Un’offerta nata quasi in silenzio, senza proclami, che in poche ore ha trovato risposta: «Il messaggio ha viaggiato, ha incontrato sensibilità e umanità. Oggi quella casa ha trovato chi la abiterà». Vi abiteranno l’insegnante Maria Iannì, la figlia e la nonna che hanno perso la casa per la frana.

La decisione arriva in un momento tutt’altro che semplice per i tre niscemesi.

Santi Ventura sui social racconta di aver vissuto, nell’ultimo mese, una serie di ingiustizie e tentativi di inganno «da parte di chi avrebbe dovuto tutelarli». «Pretendevano di pagare 48 mesi di lavoro con appena 10 mesi di fatture», racconta. Una vicenda che avrebbe potuto generare amarezza, chiusura, diffidenza.

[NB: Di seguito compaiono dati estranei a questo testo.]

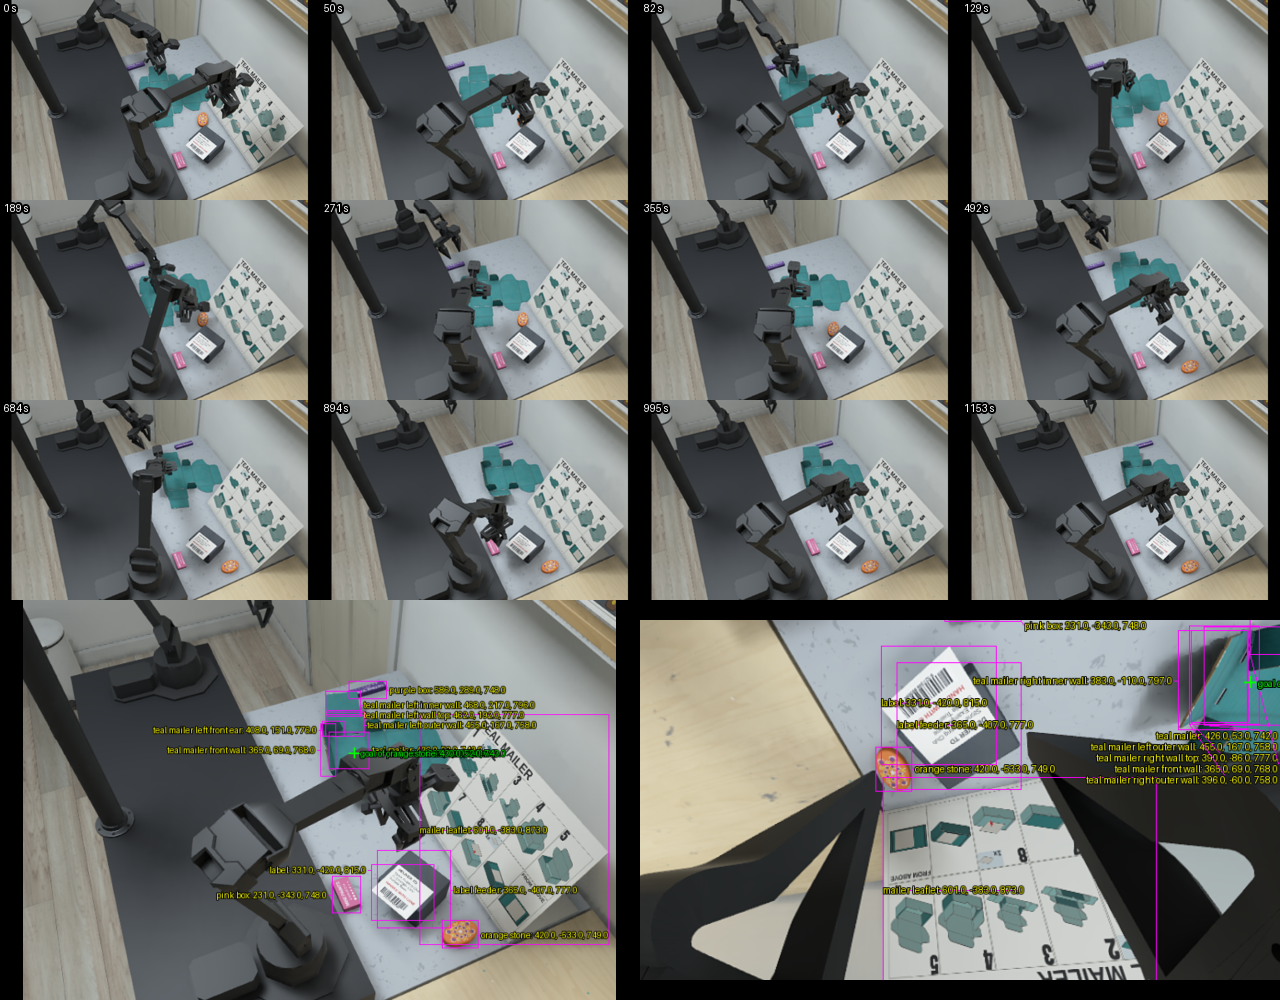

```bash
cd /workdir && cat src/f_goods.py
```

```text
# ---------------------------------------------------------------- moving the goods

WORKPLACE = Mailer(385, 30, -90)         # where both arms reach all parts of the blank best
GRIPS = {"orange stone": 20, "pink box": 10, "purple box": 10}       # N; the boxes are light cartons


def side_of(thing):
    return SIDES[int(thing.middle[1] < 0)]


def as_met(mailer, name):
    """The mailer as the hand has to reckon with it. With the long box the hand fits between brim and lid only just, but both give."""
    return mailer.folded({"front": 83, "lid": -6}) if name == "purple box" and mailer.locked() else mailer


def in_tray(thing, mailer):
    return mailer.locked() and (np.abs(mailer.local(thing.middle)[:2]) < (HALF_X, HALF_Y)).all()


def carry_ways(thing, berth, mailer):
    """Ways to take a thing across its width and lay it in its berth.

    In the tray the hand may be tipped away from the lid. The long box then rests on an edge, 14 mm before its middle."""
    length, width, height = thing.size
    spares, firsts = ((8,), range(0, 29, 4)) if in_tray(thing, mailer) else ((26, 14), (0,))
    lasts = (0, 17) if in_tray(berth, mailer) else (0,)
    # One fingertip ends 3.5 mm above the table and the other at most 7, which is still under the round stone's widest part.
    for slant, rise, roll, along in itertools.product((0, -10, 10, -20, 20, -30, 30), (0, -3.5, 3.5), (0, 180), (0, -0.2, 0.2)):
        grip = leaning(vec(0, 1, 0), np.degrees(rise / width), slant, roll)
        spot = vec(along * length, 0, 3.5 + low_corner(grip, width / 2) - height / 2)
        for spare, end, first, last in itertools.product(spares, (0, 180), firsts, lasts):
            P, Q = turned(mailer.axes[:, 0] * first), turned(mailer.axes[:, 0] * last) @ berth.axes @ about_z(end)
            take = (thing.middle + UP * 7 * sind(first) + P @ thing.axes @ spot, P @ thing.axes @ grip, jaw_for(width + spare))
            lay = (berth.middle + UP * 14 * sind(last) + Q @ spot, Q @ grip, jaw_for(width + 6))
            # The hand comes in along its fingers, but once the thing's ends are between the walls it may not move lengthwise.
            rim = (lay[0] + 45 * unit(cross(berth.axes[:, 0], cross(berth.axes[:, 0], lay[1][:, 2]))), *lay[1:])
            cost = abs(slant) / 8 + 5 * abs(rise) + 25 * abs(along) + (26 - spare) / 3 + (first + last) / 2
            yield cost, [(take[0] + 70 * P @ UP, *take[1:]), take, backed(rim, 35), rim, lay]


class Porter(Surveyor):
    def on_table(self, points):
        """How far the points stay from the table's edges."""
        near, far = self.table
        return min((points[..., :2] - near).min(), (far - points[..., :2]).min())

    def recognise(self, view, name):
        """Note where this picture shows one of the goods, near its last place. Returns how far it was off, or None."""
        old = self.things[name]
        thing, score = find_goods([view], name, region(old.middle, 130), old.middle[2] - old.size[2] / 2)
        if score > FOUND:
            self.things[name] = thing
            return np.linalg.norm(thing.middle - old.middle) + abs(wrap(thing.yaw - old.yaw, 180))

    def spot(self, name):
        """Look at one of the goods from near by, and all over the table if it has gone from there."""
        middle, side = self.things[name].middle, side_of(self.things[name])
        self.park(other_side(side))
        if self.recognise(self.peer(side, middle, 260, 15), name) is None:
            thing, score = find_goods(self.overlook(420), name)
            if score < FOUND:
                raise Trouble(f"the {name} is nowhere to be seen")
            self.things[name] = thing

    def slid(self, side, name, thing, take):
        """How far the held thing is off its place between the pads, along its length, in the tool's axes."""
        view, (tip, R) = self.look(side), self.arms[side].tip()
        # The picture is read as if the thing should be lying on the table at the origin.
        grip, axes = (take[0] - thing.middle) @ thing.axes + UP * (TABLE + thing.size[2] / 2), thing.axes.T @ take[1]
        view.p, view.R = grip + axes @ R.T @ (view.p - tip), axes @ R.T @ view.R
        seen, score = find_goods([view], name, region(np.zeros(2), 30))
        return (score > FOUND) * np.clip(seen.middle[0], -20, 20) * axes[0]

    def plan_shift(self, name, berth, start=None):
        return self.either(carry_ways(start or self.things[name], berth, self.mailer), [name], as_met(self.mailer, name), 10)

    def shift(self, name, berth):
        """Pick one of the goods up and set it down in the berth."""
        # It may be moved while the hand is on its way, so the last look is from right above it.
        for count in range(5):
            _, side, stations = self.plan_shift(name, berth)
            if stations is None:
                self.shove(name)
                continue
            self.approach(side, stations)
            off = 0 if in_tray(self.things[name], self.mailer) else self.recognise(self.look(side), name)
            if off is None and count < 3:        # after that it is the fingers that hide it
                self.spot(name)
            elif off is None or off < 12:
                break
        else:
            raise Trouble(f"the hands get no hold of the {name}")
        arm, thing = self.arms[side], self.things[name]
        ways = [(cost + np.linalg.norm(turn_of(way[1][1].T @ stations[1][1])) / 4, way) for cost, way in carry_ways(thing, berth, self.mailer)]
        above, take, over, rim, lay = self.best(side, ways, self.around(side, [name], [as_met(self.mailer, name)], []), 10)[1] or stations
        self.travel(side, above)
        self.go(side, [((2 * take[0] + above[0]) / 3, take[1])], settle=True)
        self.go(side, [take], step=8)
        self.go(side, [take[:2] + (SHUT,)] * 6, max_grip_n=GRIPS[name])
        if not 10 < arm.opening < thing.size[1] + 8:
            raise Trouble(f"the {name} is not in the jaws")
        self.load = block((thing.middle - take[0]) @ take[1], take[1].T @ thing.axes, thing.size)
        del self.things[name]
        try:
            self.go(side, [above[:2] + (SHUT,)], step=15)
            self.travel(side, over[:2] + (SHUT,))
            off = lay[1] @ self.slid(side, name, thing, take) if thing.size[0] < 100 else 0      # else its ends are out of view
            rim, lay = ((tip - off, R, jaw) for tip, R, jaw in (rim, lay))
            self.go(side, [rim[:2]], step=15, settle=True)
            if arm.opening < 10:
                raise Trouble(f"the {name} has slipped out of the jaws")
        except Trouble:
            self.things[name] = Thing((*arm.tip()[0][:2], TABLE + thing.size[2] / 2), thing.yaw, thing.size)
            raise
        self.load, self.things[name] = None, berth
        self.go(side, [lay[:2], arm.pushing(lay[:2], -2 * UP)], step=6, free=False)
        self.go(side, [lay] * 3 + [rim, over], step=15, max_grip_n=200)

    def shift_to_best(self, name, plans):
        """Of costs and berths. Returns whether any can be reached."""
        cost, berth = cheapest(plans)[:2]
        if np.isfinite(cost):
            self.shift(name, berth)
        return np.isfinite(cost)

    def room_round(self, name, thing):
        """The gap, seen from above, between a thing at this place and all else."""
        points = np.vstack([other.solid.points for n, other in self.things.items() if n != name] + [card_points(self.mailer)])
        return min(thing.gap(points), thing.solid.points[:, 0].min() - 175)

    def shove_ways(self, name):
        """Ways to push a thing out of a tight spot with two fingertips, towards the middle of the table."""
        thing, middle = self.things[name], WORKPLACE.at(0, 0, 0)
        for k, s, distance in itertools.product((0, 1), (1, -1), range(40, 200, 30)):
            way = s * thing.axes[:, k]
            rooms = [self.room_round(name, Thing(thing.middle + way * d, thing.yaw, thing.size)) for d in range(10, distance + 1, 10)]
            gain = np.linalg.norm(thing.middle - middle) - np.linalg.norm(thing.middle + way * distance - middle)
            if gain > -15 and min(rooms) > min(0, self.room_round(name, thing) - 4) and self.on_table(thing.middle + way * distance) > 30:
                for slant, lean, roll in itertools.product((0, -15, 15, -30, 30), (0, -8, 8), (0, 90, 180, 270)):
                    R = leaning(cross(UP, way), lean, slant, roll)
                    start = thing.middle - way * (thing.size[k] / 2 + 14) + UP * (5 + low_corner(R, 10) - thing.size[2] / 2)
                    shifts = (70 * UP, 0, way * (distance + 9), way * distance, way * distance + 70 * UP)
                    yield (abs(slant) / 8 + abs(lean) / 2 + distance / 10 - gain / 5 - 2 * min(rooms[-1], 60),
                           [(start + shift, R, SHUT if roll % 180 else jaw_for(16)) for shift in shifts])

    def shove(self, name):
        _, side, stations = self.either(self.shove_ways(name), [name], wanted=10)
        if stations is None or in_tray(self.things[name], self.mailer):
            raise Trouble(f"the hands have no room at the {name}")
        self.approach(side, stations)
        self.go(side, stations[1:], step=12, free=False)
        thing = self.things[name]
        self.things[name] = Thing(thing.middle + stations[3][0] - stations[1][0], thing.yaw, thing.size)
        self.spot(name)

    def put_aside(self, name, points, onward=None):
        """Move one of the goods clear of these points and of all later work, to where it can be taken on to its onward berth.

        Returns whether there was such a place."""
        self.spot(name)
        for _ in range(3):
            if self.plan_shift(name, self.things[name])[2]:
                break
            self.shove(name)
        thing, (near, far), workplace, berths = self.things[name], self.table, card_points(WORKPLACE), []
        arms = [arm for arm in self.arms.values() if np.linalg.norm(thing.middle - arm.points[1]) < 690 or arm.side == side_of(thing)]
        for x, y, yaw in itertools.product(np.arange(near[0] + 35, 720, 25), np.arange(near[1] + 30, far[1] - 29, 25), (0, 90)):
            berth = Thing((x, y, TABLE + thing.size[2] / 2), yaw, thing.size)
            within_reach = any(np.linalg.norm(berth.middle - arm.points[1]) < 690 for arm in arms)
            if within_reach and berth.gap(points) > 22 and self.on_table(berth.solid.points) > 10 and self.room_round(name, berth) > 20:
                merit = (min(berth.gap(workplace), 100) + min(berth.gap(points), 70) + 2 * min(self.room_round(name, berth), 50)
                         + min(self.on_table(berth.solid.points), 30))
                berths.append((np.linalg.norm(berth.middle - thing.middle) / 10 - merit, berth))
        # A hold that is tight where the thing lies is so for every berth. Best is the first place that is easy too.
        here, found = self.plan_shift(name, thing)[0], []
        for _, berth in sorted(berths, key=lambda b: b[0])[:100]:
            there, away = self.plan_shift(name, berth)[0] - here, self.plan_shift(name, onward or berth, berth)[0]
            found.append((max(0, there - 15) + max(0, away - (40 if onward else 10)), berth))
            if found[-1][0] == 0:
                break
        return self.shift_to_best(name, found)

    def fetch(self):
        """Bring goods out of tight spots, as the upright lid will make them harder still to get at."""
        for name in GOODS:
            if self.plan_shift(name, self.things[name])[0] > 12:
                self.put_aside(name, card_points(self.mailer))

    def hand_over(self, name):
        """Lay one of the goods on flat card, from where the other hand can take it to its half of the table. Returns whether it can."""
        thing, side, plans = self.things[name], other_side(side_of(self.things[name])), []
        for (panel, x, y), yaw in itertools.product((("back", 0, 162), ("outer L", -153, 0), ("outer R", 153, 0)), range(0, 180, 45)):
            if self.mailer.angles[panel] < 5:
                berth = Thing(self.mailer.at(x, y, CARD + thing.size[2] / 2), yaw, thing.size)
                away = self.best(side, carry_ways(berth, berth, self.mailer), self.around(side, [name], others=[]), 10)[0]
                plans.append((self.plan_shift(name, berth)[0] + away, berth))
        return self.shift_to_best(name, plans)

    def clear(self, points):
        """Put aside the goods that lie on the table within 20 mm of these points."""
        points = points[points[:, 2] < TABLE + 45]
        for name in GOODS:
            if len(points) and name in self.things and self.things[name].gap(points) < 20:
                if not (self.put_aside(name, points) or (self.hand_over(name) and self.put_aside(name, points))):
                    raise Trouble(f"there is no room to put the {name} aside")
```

E invece ha prodotto l’opposto: un gesto di apertura.

«Continuiamo a credere che l’unica risposta possibile sia il bene. Alla truffa rispondiamo con la solidarietà, all’arroganza con l’accoglienza, alla chiusura con porte aperte». Da qui nasce anche un appello ai concittadini, un invito a fermarsi un attimo e interrogarsi su ciò che ciascuno può fare.

«I gelesi, i più fortunati, che donano un euro o cinquanta centesimi, possono scegliere di aprire le porte come abbiamo fatto noi, gratuitamente, a chi oggi rischia di perdere tutto o lo ha già perso».

Un gesto che diventa simbolo e monito: le comunità si salvano così, non voltandosi dall’altra parte ma costruendo reti di cura, trasformando la paura in responsabilità e la fragilità in forza condivisa. Insieme.